INTERVIEW: Brix Smith Start | The Quietus

INTERVIEW: Brix Smith Start

Brix Smith Start opens up about the passing of Mark E Smith and the upcoming second album from her band the Extricated

Brix and the Extricated will release their second album, Breaking State, on October 26, via singer Brix Smith Start’s own newly founded label, Grit and Glamour. The album follows on from last year’s debut effort Part 2, and is both more muscular-sounding and more emotionally and musically rich than its predecessor. Crucially, unlike their debut, it contains no songs by four of the members’ previous band, The Fall.

That the Extricated recorded a well-received debut album, let alone a second record is, when you think about it, pretty remarkable. The odds were stacked against them. The band formed by previous Fall members Brix, Steve and Paul Hanley and Steve Trafford (plus guitarist Jason Brown, who was never in The Fall) has occasionally been dismissed as a “tribute band” (“how can we be a tribute to ourselves?” says Brix, indignant) or a nostalgia act (“I don’t think so!”). It’s a ghost they put to rest quickly by outgrowing their initial selling-point of playing the great songs Mark E Smith had long-ago abandoned, releasing Part 2 in 2017. The record saw them reclaim a handful of Brix-penned Fall classics (‘LA’, ‘Hotel Bloedel’, ‘Feeling Numb’), but it was the new material that really impressed, proving that fifteen-years since she last picked up a guitar, Brix Smith Start still had something to say. On Breaking State, the band’s second record in as many years (old habits apparently die hard) they shed their past entirely with an album that melds crunchy guitar pop to moments of string-laden, naked emotion.

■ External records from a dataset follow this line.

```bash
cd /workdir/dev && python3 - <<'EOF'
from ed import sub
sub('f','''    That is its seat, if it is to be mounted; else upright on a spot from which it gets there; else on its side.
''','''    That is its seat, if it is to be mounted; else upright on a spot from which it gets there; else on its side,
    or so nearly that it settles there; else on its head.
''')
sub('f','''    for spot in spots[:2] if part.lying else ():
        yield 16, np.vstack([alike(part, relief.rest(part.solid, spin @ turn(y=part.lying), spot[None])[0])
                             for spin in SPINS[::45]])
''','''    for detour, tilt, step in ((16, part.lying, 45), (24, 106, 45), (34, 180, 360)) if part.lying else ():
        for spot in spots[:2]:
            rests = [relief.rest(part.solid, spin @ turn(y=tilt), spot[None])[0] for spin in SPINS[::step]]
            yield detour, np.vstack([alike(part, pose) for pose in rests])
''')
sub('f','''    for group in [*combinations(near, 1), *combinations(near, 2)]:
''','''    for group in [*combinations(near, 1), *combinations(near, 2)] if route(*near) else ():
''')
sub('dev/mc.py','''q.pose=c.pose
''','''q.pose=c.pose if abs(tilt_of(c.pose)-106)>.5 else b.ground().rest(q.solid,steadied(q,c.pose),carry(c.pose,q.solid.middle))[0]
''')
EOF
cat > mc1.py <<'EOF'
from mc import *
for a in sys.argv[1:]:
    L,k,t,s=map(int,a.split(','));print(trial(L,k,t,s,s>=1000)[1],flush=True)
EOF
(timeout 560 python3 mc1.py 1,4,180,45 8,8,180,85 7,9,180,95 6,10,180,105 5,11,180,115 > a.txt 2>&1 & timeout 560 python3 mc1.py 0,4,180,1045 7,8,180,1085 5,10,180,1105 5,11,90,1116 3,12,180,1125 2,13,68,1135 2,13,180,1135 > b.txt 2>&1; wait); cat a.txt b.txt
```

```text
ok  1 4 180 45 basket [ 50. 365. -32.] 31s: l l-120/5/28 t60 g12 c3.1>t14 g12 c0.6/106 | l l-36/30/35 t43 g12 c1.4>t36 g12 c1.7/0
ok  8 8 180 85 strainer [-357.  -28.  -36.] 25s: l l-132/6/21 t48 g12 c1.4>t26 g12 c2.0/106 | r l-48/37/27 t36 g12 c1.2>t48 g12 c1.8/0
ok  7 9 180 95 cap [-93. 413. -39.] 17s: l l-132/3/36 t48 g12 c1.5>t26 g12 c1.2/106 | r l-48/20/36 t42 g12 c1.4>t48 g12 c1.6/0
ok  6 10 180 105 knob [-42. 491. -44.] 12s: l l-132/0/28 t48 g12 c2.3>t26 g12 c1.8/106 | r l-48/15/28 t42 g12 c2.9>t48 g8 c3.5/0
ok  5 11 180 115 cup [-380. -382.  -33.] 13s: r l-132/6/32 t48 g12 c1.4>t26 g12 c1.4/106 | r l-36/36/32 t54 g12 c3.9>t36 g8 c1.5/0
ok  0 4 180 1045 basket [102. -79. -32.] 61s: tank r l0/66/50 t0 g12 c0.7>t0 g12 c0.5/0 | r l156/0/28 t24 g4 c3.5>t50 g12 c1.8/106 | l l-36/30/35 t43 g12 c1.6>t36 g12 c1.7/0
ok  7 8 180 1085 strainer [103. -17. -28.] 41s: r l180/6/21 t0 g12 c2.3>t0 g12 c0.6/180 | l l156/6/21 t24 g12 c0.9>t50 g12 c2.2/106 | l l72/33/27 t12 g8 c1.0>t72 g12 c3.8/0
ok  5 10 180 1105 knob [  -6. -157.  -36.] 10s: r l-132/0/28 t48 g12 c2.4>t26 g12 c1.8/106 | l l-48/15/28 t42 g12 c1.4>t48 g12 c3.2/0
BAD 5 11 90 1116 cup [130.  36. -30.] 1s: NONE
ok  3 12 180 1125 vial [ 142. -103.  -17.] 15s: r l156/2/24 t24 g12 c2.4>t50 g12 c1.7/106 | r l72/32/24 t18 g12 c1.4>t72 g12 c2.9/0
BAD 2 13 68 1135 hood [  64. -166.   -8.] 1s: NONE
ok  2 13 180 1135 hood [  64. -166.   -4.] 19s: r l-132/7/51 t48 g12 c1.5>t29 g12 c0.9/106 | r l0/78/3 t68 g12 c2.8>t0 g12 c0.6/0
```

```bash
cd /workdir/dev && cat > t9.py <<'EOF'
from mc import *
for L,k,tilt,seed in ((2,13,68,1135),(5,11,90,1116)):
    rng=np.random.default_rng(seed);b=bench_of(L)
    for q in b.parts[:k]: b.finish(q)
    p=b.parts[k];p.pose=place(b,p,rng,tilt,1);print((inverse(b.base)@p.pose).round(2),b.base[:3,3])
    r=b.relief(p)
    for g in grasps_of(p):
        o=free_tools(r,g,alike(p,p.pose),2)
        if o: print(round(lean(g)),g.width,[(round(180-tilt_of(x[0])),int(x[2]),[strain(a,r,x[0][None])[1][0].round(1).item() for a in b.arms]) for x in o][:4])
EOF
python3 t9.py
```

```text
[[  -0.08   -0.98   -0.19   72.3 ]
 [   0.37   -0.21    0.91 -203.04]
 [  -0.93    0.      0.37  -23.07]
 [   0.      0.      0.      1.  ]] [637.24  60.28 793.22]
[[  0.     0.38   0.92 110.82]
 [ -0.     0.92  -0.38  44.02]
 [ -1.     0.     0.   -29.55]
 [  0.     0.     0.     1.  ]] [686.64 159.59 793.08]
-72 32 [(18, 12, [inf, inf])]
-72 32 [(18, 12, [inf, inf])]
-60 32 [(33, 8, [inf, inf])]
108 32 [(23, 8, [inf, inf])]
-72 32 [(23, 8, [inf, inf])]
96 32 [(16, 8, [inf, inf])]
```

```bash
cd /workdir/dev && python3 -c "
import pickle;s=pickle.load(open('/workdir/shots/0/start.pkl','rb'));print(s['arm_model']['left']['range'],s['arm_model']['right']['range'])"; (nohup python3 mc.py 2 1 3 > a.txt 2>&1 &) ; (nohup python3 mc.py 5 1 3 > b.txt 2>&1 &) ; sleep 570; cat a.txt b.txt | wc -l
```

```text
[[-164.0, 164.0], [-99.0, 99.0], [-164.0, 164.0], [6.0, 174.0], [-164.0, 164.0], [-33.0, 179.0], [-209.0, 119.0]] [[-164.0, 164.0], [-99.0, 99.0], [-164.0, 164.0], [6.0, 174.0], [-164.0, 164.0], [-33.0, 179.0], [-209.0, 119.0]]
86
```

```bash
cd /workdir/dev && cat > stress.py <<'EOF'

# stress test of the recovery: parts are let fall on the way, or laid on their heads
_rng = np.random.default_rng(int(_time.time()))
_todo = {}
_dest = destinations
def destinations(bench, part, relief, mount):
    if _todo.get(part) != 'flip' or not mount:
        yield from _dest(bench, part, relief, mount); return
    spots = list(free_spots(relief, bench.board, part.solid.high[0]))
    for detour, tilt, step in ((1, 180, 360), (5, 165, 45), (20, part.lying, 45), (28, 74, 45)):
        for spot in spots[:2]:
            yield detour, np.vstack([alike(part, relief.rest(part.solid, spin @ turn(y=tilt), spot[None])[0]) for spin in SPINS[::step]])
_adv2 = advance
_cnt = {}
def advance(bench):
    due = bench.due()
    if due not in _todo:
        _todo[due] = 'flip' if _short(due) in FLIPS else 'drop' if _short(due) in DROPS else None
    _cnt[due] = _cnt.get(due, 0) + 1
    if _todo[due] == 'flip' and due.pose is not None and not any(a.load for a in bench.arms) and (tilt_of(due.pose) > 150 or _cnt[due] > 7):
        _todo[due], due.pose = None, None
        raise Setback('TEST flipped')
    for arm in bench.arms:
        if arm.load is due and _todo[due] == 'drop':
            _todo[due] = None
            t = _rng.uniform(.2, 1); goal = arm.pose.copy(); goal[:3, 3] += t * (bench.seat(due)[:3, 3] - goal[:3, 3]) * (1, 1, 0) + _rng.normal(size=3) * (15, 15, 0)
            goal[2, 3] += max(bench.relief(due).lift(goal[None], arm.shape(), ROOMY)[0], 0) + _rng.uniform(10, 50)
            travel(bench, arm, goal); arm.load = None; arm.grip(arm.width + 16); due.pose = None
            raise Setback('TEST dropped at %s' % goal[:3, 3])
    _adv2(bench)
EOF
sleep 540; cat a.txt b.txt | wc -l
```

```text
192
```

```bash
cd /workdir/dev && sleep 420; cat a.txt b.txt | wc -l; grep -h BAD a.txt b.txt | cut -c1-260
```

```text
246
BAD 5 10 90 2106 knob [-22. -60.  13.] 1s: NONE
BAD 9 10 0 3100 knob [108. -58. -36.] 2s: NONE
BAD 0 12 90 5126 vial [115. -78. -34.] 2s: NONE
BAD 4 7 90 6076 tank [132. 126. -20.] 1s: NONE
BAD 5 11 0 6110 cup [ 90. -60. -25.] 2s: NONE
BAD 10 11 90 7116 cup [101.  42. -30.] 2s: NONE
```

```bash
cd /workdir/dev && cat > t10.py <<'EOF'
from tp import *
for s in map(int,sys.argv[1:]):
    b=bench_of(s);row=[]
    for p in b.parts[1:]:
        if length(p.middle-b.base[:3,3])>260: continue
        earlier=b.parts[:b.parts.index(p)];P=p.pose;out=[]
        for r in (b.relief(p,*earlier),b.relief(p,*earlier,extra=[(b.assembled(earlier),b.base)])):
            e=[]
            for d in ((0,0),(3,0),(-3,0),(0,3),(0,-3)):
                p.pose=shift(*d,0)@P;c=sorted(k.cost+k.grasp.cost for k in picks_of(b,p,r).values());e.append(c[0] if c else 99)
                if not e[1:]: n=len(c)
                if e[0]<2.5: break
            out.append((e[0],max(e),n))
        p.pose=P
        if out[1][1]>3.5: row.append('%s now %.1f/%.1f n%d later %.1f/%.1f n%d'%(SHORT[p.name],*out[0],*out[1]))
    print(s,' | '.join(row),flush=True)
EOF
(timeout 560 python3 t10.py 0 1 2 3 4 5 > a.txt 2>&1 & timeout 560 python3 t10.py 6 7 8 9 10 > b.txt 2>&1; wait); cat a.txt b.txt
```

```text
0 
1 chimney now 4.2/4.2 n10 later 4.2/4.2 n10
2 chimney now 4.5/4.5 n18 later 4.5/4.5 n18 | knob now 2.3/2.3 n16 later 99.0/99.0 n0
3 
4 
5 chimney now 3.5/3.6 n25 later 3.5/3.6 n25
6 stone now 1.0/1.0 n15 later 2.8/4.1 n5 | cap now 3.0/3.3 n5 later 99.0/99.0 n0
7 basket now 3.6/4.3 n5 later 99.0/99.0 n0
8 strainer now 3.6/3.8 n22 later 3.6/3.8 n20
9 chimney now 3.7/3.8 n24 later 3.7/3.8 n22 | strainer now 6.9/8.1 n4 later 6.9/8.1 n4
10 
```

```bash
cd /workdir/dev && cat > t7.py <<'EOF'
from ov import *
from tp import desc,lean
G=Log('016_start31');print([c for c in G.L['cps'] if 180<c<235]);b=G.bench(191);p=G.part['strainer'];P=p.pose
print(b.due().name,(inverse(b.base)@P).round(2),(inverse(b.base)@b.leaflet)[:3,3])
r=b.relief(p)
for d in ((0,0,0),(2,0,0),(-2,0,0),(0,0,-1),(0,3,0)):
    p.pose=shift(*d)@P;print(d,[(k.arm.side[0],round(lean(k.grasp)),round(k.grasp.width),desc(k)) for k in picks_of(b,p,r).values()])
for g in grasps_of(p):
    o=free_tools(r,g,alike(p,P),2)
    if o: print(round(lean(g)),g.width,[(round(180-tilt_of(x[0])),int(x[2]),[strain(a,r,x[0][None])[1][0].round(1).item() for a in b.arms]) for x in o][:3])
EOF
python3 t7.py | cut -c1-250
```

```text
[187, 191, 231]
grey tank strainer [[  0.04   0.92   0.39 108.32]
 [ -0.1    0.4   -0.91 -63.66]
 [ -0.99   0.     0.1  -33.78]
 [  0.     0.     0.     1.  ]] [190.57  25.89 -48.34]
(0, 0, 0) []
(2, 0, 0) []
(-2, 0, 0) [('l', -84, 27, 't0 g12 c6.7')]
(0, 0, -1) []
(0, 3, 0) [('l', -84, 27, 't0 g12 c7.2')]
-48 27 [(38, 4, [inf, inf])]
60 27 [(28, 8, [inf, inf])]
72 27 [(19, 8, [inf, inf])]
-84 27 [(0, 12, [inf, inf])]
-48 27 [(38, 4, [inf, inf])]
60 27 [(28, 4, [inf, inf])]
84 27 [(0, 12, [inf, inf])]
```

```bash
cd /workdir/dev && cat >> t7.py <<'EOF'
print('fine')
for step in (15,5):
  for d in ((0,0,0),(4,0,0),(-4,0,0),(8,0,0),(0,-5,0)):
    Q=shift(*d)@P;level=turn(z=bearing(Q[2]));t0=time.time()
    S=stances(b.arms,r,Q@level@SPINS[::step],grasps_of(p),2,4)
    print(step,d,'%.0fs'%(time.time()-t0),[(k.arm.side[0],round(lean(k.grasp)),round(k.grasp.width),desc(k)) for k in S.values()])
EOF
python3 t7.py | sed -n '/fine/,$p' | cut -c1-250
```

“It was always the plan” says Brix, on getting out from under the shadow of her former band. “We have a pedigree and a history so it seemed only fitting to start from the beginning and take back some songs we’d written that had been kicked to the kerb over the years, because they were our songs. But we soon realised we were all great writers, we started writing and the songs kept coming out. People didn’t know what to make of us, so we wanted to sonically take them on a journey from where we began to where we’re going. That was Part 2. We’re never going to record Fall songs again, ever.”

While musically Breaking States plays happily with dischord and attitude, not least in the unmistakable sound of Steve Hanley’s bass playing, it’s also an extremely tender and often uncomfortably honest experience, not surprising given the death of Mark E Smith earlier this year, something which can’t help but impact an album featuring both his ex-wife and the bass player who stood by him on stage for nearly 20 years. “The shock of him leaving the planet left a big, empty hole for me” says Brix of the man that brought her to Britain after meeting her on tour in the US as a 21-year-old in 1983, “I struggled. For three months I don’t think I went out.”

Only one song on the record is explicitly about Smith, the penultimate ‘Heavy Crown’, but his presence, and the need to move on from it, and from tragedy in general hangs over the whole album. A perfect example is ‘Vanity’, a downbeat post-punk confessional and the linchpin of the album, written after a trip to India to make a documentary about transcendental meditation with Donavon. “The imagery of the Ganges, and the bodies burning and the transition between life and death, and the physical to non-physical. Obviously, that’s partly to do with Mark, because that’s been a big thing this year for me, but also a transition from one thing to another.”

Transition, rather than loss, is at the heart of the album. “The song and the album, and me, and the band, the whole thing, is about transformation,” says Brix. “It’s about blossoming as who you are. In [opening song] ‘Alaska’ you’re small and vulnerable, you’re absolutely hobbled by your fears, you’re in a terrible, frightening place, all the way to [closing track] ‘Unrecognisable’ where you burst out. Each song tells the story, and by the end you’ve transformed. I wanted to take it from black and white to full-blown Disney technicolour, with the strings and the sounds. Being in a relationship where you’re taken for granted, you’re broken, mistreated, that’s the state of mind going into the song, and then the chorus ‘never give up, never shut up’ is the pep talk to get through it. It’s a really emotional song for me. I’ve tried to do with this album what I’ve done with my career, coming out of the ashes of the Fall, coming out of the ashes of a breakdown, having denied myself music for fifteen years after I left. This is standing up and claiming who and what I am as a musician.”